Let’s focus on the factors that make this Zacks Rank #1 (Strong Buy) company a strong investment pick at the moment.
Growth Projections & Surprise History of AIR
The Zacks Consensus Estimate for fiscal 2025 earnings per share is pegged at $3.75, which indicates year-over-year growth of 12.6%.
The consensus estimate for fiscal 2025 sales is $2.76 billion, which indicates year-over-year growth of 18.9%.
It delivered an average earnings surprise of 3.90% in the last four quarters.
AAR Stock’s Debt Position
Currently, the company’s total debt to capital is 45.51%, better than the industry’s average of 54.03%.
AIR’s times interest earned (TIE) ratio at the end of the first quarter of fiscal 2025 was 1.53. A TIE ratio of more than one indicates that the company will be able to meet its interest payment obligations in the near term without any problems.
AIR’s Liquidity
AIR’s current ratio at the end of the fiscal first quarter was 2.68. A current ratio of greater than one indicates the company’s ability to meet its future short-term liabilities without difficulties.

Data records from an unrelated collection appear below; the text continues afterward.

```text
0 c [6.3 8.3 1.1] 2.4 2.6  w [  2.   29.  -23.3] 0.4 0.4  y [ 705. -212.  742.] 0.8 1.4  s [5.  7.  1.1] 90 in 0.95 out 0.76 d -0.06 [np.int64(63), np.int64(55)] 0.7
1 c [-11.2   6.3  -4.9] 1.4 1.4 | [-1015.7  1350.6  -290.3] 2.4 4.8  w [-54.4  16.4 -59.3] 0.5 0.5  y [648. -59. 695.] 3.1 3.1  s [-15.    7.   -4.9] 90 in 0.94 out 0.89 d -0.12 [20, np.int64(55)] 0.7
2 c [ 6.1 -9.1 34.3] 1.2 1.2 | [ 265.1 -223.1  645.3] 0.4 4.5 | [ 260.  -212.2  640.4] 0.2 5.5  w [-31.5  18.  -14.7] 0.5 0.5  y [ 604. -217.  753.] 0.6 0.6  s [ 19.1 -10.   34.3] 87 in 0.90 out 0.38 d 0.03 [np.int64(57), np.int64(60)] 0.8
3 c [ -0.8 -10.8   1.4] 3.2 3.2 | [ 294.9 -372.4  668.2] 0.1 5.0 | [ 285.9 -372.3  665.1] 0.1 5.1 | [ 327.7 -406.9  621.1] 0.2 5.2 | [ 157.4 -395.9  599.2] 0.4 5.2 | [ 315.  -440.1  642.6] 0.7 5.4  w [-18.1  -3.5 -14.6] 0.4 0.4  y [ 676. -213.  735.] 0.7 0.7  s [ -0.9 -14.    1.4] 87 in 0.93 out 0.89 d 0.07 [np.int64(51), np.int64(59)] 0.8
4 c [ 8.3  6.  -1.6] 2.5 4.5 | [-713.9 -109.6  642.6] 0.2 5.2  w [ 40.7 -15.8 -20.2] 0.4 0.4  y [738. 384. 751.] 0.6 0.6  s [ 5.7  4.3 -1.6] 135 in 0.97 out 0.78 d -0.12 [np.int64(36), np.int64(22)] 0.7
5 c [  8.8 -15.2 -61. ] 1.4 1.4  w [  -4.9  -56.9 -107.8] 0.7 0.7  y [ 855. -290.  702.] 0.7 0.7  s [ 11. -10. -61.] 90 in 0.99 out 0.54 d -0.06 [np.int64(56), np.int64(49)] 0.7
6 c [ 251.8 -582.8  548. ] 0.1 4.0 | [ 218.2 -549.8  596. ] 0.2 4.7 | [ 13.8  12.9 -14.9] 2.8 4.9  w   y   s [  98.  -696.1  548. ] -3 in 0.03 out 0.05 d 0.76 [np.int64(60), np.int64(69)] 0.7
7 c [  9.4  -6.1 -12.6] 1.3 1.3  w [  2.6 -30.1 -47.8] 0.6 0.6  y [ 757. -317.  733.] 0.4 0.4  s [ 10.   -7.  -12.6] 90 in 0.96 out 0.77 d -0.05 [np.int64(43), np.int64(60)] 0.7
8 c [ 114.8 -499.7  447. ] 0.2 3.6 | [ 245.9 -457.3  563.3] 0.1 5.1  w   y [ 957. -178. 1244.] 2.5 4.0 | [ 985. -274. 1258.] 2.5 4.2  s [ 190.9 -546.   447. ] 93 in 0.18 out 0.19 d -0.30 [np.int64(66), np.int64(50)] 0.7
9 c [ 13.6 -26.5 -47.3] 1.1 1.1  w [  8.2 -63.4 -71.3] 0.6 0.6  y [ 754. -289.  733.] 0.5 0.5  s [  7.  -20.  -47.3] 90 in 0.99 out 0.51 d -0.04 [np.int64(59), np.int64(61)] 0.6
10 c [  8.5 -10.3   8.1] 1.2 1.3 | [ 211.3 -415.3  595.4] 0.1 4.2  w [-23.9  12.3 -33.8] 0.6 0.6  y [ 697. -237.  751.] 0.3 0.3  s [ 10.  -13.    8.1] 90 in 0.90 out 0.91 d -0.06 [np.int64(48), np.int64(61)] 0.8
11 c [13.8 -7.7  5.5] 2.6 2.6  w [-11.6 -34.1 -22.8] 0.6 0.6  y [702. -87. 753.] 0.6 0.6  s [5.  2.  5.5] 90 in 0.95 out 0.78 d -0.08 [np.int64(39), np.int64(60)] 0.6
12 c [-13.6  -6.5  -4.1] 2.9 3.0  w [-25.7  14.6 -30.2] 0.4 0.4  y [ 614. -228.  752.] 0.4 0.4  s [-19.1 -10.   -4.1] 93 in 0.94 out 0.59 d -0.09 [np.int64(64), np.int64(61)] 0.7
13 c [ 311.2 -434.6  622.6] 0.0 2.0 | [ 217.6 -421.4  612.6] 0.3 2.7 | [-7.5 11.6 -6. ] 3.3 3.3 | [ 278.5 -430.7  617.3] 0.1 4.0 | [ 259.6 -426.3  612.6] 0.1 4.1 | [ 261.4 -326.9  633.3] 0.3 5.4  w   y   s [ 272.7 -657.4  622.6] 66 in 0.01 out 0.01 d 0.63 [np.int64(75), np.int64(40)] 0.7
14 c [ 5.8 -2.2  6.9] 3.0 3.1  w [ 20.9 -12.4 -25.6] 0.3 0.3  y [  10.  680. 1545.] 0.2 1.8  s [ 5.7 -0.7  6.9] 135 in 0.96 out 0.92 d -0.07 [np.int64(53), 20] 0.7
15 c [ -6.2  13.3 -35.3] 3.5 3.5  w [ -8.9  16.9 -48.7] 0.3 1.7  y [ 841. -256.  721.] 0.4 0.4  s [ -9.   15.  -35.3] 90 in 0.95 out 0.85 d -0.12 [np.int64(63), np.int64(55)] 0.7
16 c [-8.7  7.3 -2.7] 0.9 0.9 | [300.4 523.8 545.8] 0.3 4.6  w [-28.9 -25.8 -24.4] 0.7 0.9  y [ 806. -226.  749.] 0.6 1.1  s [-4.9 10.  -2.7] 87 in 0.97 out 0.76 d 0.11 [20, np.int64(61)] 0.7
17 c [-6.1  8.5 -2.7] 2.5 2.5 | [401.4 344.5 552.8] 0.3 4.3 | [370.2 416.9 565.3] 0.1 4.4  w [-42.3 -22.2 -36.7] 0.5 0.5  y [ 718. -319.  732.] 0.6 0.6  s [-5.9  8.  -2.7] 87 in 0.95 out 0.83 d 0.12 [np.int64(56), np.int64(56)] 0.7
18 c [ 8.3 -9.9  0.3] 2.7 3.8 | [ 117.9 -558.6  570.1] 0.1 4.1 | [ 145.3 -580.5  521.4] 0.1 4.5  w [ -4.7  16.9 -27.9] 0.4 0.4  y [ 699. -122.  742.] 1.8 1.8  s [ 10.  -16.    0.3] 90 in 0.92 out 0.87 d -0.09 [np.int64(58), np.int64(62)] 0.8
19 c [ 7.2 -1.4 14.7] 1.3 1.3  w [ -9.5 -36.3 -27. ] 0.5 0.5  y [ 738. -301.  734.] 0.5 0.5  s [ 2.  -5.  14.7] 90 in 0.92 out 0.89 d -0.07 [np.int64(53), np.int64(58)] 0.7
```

AIR’s Focus on the MRO Market
The commercial aerospace industry has been witnessing a solid increase in the utilization of existing aircraft, which, in turn, has been driving the demand for aircraft maintenance. To reap the benefits of the growing MRO prospects, AAR has been making notable efforts. The company broke ground on additional hangars in Miami, FL, and Oklahoma City, OK, in March and April 2024, respectively. These larger capacity hangers will increase AAR’s existing footprint through increased efficiency and improved throughput.
AIR Stock’s Price Performance
Shares of AIR have gained 16.5% in the past month compared with the industry’s 2.4% growth.
Mercury Systems has a long-term earnings growth rate of 13.2%. The Zacks Consensus Estimate for MRCY’s fiscal 2025 sales is pinned at $848.9 million, which indicates year-over-year growth of 1.6%.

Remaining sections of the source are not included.